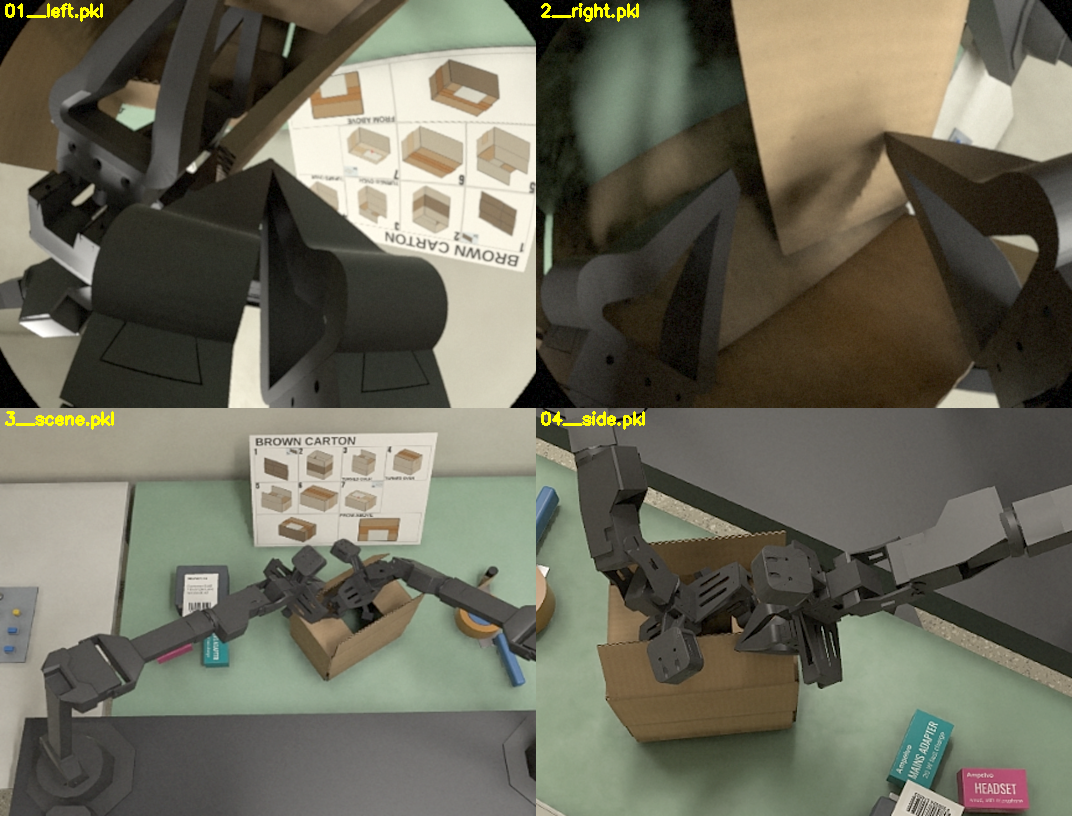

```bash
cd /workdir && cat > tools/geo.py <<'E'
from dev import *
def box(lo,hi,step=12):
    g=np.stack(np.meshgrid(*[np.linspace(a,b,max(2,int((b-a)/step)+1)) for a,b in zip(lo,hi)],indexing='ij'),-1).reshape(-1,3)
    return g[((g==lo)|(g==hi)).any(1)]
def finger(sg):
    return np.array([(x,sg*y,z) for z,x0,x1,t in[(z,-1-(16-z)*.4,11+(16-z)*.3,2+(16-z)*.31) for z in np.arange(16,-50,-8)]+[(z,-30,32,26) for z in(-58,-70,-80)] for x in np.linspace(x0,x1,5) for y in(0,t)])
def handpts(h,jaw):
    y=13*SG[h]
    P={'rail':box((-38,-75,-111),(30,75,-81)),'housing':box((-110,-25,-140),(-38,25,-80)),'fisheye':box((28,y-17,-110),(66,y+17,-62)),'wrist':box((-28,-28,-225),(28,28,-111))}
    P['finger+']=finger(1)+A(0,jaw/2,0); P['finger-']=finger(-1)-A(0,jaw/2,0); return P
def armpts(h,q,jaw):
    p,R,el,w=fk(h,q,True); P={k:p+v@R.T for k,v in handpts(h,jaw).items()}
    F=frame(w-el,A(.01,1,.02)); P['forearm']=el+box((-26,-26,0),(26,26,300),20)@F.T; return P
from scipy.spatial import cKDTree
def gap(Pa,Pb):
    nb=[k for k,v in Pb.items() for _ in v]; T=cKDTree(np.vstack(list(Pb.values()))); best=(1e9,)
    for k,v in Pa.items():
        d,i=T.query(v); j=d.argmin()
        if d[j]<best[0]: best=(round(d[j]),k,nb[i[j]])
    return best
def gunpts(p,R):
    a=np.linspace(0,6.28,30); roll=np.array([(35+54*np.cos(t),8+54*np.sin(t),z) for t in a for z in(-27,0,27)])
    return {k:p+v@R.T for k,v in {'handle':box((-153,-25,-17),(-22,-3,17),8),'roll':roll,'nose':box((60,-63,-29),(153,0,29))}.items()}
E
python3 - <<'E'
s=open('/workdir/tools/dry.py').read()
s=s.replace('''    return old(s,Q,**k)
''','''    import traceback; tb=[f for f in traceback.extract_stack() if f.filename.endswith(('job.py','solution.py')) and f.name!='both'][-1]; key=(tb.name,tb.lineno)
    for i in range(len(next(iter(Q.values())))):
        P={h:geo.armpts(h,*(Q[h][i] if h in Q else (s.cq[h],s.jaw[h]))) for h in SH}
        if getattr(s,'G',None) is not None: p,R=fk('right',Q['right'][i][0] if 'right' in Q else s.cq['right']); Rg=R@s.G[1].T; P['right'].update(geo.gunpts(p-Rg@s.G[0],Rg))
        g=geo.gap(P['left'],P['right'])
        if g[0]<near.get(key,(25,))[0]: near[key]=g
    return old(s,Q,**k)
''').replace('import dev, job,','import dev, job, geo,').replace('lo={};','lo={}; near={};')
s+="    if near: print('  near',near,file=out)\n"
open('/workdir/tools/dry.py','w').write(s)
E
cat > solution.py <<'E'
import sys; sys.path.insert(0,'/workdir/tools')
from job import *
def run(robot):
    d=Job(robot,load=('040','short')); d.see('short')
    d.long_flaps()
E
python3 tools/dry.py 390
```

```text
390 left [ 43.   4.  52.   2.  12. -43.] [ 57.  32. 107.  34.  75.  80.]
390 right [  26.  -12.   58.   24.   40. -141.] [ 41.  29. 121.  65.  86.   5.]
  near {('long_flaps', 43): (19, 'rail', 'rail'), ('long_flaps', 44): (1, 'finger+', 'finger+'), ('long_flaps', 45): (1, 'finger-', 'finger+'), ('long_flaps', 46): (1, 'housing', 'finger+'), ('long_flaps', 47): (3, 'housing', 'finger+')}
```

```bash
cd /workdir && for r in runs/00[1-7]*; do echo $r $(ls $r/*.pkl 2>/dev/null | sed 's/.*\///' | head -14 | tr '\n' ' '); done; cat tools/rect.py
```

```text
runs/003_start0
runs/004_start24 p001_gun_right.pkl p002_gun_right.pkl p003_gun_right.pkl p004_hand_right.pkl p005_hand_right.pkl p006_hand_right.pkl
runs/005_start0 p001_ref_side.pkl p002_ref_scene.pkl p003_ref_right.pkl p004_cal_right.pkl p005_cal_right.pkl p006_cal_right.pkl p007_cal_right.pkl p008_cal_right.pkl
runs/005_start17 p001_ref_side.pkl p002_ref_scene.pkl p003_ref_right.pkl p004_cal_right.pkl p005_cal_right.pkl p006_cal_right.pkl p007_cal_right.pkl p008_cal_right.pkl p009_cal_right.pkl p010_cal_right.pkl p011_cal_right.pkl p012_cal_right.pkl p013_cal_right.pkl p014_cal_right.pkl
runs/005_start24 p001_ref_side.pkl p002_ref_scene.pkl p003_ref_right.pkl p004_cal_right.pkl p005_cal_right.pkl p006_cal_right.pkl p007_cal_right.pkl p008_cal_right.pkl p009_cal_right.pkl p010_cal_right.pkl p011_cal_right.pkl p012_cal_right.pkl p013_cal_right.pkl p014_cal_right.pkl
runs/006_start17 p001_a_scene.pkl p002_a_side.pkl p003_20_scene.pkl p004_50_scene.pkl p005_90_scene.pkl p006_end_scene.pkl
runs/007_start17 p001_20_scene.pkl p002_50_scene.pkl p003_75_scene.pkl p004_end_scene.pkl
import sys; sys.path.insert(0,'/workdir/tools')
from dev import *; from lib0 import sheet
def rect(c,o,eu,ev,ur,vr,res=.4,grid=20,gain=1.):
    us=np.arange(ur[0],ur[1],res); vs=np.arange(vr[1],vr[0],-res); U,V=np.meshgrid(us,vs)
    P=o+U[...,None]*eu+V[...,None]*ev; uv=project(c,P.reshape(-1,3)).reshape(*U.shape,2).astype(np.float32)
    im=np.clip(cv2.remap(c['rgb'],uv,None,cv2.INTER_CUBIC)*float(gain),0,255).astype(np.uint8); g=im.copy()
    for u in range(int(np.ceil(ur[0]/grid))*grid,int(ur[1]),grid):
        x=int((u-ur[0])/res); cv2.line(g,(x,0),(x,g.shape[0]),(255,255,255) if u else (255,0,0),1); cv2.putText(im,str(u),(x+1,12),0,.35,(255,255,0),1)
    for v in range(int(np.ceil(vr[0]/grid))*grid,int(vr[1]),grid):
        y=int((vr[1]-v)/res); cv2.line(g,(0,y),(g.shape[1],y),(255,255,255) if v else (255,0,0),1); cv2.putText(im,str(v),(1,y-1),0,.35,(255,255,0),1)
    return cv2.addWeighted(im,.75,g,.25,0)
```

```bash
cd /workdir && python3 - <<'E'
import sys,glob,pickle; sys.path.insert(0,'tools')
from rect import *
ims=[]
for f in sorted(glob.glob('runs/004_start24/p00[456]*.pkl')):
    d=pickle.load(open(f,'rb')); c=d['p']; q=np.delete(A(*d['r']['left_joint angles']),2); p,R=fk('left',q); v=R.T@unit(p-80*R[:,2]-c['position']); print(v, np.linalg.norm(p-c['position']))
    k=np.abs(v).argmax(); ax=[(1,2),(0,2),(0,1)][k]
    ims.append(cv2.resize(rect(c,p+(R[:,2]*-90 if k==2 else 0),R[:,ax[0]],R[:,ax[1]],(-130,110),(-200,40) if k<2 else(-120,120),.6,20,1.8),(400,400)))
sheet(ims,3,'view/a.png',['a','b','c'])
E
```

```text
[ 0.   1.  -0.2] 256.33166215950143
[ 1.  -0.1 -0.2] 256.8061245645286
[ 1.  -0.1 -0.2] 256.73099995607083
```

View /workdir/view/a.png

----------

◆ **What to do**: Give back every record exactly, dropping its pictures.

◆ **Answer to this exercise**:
```bash
cd /workdir && cat > tools/geo.py <<'E'
from dev import *
def box(lo,hi,step=12):
    g=np.stack(np.meshgrid(*[np.linspace(a,b,max(2,int((b-a)/step)+1)) for a,b in zip(lo,hi)],indexing='ij'),-1).reshape(-1,3)
    return g[((g==lo)|(g==hi)).any(1)]
def finger(sg):
    return np.array([(x,sg*y,z) for z,x0,x1,t in[(z,-1-(16-z)*.4,11+(16-z)*.3,2+(16-z)*.31) for z in np.arange(16,-50,-8)]+[(z,-30,32,26) for z in(-58,-70,-80)] for x in np.linspace(x0,x1,5) for y in(0,t)])
def handpts(h,jaw):
    y=13*SG[h]
    P={'rail':box((-38,-75,-111),(30,75,-81)),'housing':box((-110,-25,-140),(-38,25,-80)),'fisheye':box((28,y-17,-110),(66,y+17,-62)),'wrist':box((-28,-28,-225),(28,28,-111))}
    P['finger+']=finger(1)+A(0,jaw/2,0); P['finger-']=finger(-1)-A(0,jaw/2,0); return P
def armpts(h,q,jaw):
    p,R,el,w=fk(h,q,True); P={k:p+v@R.T for k,v in handpts(h,jaw).items()}
    F=frame(w-el,A(.01,1,.02)); P['forearm']=el+box((-26,-26,0),(26,26,300),20)@F.T; return P
from scipy.spatial import cKDTree
def gap(Pa,Pb):
    nb=[k for k,v in Pb.items() for _ in v]; T=cKDTree(np.vstack(list(Pb.values()))); best=(1e9,)
    for k,v in Pa.items():
        d,i=T.query(v); j=d.argmin()
        if d[j]<best[0]: best=(round(d[j]),k,nb[i[j]])
    return best
def gunpts(p,R):
    a=np.linspace(0,6.28,30); roll=np.array([(35+54*np.cos(t),8+54*np.sin(t),z) for t in a for z in(-27,0,27)])
    return {k:p+v@R.T for k,v in {'handle':box((-153,-25,-17),(-22,-3,17),8),'roll':roll,'nose':box((60,-63,-29),(153,0,29))}.items()}
E
python3 - <<'E'
s=open('/workdir/tools/dry.py').read()
s=s.replace('''    return old(s,Q,**k)
''','''    import traceback; tb=[f for f in traceback.extract_stack() if f.filename.endswith(('job.py','solution.py')) and f.name!='both'][-1]; key=(tb.name,tb.lineno)
    for i in range(len(next(iter(Q.values())))):
        P={h:geo.armpts(h,*(Q[h][i] if h in Q else (s.cq[h],s.jaw[h]))) for h in SH}
        if getattr(s,'G',None) is not None: p,R=fk('right',Q['right'][i][0] if 'right' in Q else s.cq['right']); Rg=R@s.G[1].T; P['right'].update(geo.gunpts(p-Rg@s.G[0],Rg))
        g=geo.gap(P['left'],P['right'])
        if g[0]<near.get(key,(25,))[0]: near[key]=g
    return old(s,Q,**k)
''').replace('import dev, job,','import dev, job, geo,').replace('lo={};','lo={}; near={};')
s+="    if near: print('  near',near,file=out)\n"
open('/workdir/tools/dry.py','w').write(s)
E
cat > solution.py <<'E'
import sys; sys.path.insert(0,'/workdir/tools')
from job import *
def run(robot):
    d=Job(robot,load=('040','short')); d.see('short')
    d.long_flaps()
E
python3 tools/dry.py 390
```

```text
390 left [ 43.   4.  52.   2.  12. -43.] [ 57.  32. 107.  34.  75.  80.]
390 right [  26.  -12.   58.   24.   40. -141.] [ 41.  29. 121.  65.  86.   5.]
  near {('long_flaps', 43): (19, 'rail', 'rail'), ('long_flaps', 44): (1, 'finger+', 'finger+'), ('long_flaps', 45): (1, 'finger-', 'finger+'), ('long_flaps', 46): (1, 'housing', 'finger+'), ('long_flaps', 47): (3, 'housing', 'finger+')}
```

```bash
cd /workdir && for r in runs/00[1-7]*; do echo $r $(ls $r/*.pkl 2>/dev/null | sed 's/.*\///' | head -14 | tr '\n' ' '); done; cat tools/rect.py
```

```text
runs/003_start0
runs/004_start24 p001_gun_right.pkl p002_gun_right.pkl p003_gun_right.pkl p004_hand_right.pkl p005_hand_right.pkl p006_hand_right.pkl
runs/005_start0 p001_ref_side.pkl p002_ref_scene.pkl p003_ref_right.pkl p004_cal_right.pkl p005_cal_right.pkl p006_cal_right.pkl p007_cal_right.pkl p008_cal_right.pkl
runs/005_start17 p001_ref_side.pkl p002_ref_scene.pkl p003_ref_right.pkl p004_cal_right.pkl p005_cal_right.pkl p006_cal_right.pkl p007_cal_right.pkl p008_cal_right.pkl p009_cal_right.pkl p010_cal_right.pkl p011_cal_right.pkl p012_cal_right.pkl p013_cal_right.pkl p014_cal_right.pkl
runs/005_start24 p001_ref_side.pkl p002_ref_scene.pkl p003_ref_right.pkl p004_cal_right.pkl p005_cal_right.pkl p006_cal_right.pkl p007_cal_right.pkl p008_cal_right.pkl p009_cal_right.pkl p010_cal_right.pkl p011_cal_right.pkl p012_cal_right.pkl p013_cal_right.pkl p014_cal_right.pkl
runs/006_start17 p001_a_scene.pkl p002_a_side.pkl p003_20_scene.pkl p004_50_scene.pkl p005_90_scene.pkl p006_end_scene.pkl
runs/007_start17 p001_20_scene.pkl p002_50_scene.pkl p003_75_scene.pkl p004_end_scene.pkl
import sys; sys.path.insert(0,'/workdir/tools')
from dev import *; from lib0 import sheet
def rect(c,o,eu,ev,ur,vr,res=.4,grid=20,gain=1.):
    us=np.arange(ur[0],ur[1],res); vs=np.arange(vr[1],vr[0],-res); U,V=np.meshgrid(us,vs)
    P=o+U[...,None]*eu+V[...,None]*ev; uv=project(c,P.reshape(-1,3)).reshape(*U.shape,2).astype(np.float32)
    im=np.clip(cv2.remap(c['rgb'],uv,None,cv2.INTER_CUBIC)*float(gain),0,255).astype(np.uint8); g=im.copy()
    for u in range(int(np.ceil(ur[0]/grid))*grid,int(ur[1]),grid):
        x=int((u-ur[0])/res); cv2.line(g,(x,0),(x,g.shape[0]),(255,255,255) if u else (255,0,0),1); cv2.putText(im,str(u),(x+1,12),0,.35,(255,255,0),1)
    for v in range(int(np.ceil(vr[0]/grid))*grid,int(vr[1]),grid):
        y=int((vr[1]-v)/res); cv2.line(g,(0,y),(g.shape[1],y),(255,255,255) if v else (255,0,0),1); cv2.putText(im,str(v),(1,y-1),0,.35,(255,255,0),1)
    return cv2.addWeighted(im,.75,g,.25,0)
```

```bash
cd /workdir && python3 - <<'E'
import sys,glob,pickle; sys.path.insert(0,'tools')
from rect import *
ims=[]
for f in sorted(glob.glob('runs/004_start24/p00[456]*.pkl')):
    d=pickle.load(open(f,'rb')); c=d['p']; q=np.delete(A(*d['r']['left_joint angles']),2); p,R=fk('left',q); v=R.T@unit(p-80*R[:,2]-c['position']); print(v, np.linalg.norm(p-c['position']))
    k=np.abs(v).argmax(); ax=[(1,2),(0,2),(0,1)][k]
    ims.append(cv2.resize(rect(c,p+(R[:,2]*-90 if k==2 else 0),R[:,ax[0]],R[:,ax[1]],(-130,110),(-200,40) if k<2 else(-120,120),.6,20,1.8),(400,400)))
sheet(ims,3,'view/a.png',['a','b','c'])
E
```

```text
[ 0.   1.  -0.2] 256.33166215950143
[ 1.  -0.1 -0.2] 256.8061245645286
[ 1.  -0.1 -0.2] 256.73099995607083
```

View /workdir/view/a.png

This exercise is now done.